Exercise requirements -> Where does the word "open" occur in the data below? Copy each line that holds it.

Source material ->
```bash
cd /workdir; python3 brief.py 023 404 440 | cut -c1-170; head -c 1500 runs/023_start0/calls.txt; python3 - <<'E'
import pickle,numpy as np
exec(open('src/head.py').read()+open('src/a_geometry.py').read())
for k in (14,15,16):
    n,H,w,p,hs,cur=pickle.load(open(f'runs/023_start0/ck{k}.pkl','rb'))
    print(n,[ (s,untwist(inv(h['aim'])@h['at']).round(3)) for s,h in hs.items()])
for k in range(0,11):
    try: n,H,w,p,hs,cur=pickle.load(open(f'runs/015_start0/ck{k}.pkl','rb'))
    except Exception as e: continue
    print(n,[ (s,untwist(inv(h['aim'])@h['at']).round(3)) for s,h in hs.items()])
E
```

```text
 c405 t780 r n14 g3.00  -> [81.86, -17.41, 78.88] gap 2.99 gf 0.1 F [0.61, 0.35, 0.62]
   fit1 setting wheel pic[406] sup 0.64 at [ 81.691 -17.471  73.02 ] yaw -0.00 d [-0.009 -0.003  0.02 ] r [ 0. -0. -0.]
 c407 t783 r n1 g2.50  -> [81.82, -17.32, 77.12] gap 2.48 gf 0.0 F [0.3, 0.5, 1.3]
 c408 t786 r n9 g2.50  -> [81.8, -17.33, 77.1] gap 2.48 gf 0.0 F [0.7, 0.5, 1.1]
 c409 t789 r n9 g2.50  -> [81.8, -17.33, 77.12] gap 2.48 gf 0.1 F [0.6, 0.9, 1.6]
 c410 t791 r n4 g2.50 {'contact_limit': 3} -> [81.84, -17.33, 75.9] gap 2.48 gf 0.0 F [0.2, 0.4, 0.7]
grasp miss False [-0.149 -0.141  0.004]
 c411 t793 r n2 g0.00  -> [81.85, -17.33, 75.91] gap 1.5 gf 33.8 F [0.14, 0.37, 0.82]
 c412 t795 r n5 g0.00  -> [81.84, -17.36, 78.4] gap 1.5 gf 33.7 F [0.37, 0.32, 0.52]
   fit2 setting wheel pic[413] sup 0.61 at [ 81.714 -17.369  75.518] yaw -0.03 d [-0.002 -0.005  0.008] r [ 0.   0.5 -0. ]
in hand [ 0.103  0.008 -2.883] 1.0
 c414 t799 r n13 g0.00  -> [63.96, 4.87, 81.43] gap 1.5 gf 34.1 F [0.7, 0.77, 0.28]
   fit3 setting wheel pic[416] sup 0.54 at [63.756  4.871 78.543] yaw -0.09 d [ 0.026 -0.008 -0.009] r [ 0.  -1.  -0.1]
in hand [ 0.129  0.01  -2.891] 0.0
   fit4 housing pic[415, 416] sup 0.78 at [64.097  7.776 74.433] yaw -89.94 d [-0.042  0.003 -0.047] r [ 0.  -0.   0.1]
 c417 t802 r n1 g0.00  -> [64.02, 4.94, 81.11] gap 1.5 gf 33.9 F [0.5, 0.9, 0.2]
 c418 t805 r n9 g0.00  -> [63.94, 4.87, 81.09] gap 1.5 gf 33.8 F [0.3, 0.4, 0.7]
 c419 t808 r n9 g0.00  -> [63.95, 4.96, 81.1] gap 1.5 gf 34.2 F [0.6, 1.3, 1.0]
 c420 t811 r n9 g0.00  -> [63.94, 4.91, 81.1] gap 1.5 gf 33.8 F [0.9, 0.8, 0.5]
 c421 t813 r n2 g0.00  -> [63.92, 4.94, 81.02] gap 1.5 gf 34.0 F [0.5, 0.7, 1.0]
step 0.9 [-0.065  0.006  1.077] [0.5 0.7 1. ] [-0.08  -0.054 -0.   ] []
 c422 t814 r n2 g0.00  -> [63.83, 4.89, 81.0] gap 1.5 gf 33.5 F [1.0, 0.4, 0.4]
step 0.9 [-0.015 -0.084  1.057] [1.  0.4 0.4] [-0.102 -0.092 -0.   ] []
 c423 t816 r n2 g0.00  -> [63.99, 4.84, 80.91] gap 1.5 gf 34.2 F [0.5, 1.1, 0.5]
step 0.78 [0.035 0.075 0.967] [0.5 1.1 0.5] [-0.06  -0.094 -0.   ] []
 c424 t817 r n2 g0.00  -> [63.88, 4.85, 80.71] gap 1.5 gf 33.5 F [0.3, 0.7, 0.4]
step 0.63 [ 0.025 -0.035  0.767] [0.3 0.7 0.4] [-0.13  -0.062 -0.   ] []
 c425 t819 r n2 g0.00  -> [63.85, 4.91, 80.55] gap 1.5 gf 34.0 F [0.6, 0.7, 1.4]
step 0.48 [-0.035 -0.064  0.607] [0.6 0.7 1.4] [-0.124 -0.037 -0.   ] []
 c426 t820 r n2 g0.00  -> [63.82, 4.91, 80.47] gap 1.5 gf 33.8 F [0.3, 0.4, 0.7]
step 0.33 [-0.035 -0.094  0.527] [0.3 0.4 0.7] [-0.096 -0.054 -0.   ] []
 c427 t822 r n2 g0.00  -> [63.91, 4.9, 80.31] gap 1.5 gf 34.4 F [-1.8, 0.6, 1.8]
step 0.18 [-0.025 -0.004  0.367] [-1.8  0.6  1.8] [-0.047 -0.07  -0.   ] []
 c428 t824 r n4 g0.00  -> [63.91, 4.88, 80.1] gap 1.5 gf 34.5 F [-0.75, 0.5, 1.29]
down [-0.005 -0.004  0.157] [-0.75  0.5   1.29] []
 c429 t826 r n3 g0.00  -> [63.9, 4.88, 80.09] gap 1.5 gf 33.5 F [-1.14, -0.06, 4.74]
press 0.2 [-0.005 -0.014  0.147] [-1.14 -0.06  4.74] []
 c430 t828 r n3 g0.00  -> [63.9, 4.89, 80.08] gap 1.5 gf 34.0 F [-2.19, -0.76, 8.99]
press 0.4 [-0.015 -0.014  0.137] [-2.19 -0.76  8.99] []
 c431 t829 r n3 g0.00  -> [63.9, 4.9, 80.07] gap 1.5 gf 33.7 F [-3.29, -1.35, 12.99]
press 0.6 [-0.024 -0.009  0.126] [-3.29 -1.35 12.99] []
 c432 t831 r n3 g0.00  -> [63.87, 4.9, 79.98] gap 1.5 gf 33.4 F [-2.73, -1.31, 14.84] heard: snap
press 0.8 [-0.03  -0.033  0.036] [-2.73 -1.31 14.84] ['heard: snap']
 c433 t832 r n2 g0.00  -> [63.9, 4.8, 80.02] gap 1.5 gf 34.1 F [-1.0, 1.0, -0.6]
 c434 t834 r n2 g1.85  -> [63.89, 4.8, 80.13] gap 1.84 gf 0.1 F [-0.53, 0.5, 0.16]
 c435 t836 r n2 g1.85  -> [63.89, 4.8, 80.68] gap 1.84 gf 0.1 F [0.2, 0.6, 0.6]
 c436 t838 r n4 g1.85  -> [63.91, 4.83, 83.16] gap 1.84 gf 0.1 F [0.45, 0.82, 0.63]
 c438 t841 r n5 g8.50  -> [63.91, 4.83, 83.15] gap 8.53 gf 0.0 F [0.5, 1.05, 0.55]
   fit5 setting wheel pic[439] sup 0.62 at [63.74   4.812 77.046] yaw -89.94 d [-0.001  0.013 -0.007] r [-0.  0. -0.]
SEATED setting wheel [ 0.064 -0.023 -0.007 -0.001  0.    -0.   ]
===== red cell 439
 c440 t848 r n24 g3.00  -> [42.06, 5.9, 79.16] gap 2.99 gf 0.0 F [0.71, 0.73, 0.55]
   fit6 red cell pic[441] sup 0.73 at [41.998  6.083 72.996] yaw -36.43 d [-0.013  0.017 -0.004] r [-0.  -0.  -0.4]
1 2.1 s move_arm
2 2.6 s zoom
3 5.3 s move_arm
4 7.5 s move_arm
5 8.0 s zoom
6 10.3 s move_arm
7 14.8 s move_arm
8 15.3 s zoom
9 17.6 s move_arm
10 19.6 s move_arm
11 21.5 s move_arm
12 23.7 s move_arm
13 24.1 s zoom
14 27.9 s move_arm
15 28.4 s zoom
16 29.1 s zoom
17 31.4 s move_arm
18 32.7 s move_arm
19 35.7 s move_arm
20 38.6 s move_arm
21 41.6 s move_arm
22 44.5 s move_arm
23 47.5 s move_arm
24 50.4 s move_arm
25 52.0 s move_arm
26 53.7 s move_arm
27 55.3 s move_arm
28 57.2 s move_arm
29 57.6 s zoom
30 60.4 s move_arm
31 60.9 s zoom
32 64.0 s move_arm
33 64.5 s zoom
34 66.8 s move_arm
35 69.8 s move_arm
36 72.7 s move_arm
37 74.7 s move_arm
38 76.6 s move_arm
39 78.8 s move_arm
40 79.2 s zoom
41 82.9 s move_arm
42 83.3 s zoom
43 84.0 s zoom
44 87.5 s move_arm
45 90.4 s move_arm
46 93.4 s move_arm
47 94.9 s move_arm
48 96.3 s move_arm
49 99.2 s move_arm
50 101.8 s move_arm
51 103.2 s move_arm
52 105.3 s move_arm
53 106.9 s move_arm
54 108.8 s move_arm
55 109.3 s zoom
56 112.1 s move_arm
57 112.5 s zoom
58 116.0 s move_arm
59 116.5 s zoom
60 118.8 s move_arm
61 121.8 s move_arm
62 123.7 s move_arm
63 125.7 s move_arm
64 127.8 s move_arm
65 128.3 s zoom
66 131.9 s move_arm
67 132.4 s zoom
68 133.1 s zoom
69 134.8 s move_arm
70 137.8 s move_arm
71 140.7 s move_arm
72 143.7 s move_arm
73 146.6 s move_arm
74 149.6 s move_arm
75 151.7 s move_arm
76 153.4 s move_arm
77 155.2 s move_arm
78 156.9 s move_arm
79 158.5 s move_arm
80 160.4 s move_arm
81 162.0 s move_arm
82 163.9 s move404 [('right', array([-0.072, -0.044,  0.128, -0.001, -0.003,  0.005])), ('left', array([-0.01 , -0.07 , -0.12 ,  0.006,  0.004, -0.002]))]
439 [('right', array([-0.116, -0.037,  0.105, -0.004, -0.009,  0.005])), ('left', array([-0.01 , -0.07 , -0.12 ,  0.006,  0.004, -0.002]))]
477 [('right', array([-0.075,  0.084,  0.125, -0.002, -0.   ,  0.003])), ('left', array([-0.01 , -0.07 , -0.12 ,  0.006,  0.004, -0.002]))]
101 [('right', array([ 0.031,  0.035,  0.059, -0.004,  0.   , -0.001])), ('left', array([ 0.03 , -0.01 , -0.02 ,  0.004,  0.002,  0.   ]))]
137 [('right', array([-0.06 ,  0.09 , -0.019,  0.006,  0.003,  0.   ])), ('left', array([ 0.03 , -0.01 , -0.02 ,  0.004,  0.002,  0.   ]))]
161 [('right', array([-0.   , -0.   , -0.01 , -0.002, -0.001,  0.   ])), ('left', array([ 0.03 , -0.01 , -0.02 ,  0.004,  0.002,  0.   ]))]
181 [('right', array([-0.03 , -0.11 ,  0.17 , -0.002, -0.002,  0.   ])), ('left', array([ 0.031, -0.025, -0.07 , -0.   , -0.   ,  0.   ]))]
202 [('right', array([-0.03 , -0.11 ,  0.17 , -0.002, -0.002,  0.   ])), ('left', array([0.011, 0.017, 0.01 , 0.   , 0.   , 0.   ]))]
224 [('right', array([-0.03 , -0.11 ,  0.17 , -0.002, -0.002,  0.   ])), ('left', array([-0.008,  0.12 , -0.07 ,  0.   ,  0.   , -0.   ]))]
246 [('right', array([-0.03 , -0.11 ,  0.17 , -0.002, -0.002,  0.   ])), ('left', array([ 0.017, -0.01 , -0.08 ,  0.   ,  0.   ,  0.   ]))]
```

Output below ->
exec(open('src/head.py').read()+open('src/a_geometry.py').read())
    n,H,w,p,hs,cur=pickle.load(open(f'runs/023_start0/ck{k}.pkl','rb'))
    try: n,H,w,p,hs,cur=pickle.load(open(f'runs/015_start0/ck{k}.pkl','rb'))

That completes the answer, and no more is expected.